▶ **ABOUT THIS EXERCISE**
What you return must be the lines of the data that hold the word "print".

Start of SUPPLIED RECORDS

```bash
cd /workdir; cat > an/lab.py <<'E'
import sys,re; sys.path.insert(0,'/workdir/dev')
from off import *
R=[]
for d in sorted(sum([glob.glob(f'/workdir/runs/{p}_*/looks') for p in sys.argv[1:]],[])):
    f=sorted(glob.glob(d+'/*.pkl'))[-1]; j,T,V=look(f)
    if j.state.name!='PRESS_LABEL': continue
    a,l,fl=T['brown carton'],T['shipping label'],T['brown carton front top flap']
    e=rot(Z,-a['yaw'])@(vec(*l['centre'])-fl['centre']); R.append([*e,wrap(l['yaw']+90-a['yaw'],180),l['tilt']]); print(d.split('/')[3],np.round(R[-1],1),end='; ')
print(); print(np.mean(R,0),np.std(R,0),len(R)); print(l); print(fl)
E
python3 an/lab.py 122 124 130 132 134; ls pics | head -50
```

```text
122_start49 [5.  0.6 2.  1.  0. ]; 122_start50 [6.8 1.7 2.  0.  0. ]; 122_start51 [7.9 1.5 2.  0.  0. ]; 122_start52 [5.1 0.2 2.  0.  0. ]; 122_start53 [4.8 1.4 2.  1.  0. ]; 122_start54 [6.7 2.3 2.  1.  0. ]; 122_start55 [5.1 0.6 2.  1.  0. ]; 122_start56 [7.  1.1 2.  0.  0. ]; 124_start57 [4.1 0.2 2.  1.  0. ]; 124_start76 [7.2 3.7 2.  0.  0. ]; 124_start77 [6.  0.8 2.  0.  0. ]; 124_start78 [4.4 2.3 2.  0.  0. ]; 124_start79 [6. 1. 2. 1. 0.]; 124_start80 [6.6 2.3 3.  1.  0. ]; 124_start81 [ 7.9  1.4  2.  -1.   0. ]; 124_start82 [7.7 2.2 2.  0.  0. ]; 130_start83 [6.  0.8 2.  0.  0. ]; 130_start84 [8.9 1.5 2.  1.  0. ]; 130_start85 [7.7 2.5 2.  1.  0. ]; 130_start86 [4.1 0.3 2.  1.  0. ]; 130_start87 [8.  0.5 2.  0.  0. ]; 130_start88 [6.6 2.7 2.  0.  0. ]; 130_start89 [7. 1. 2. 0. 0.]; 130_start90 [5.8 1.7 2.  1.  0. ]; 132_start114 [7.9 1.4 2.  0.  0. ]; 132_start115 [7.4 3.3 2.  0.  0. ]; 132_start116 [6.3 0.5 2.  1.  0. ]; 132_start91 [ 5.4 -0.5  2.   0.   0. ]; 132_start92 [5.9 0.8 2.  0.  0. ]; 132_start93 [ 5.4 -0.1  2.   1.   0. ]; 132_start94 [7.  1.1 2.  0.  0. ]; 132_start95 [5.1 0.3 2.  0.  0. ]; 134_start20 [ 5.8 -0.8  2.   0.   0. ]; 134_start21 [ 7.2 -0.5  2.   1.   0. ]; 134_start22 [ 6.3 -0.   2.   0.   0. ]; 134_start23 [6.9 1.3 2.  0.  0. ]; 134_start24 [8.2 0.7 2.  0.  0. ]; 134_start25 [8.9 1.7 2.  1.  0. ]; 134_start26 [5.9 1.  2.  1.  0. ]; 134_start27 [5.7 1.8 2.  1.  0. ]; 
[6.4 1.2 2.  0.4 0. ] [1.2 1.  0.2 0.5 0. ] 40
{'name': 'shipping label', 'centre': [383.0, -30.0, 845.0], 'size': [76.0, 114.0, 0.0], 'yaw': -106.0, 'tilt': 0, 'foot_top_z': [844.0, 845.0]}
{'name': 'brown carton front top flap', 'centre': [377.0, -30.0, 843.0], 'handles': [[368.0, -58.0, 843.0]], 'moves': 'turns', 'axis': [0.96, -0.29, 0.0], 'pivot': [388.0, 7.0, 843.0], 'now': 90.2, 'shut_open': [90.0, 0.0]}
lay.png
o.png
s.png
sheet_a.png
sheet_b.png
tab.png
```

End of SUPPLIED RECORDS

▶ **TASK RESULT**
    e=rot(Z,-a['yaw'])@(vec(*l['centre'])-fl['centre']); R.append([*e,wrap(l['yaw']+90-a['yaw'],180),l['tilt']]); print(d.split('/')[3],np.round(R[-1],1),end='; ')
print(); print(np.mean(R,0),np.std(R,0),len(R)); print(l); print(fl)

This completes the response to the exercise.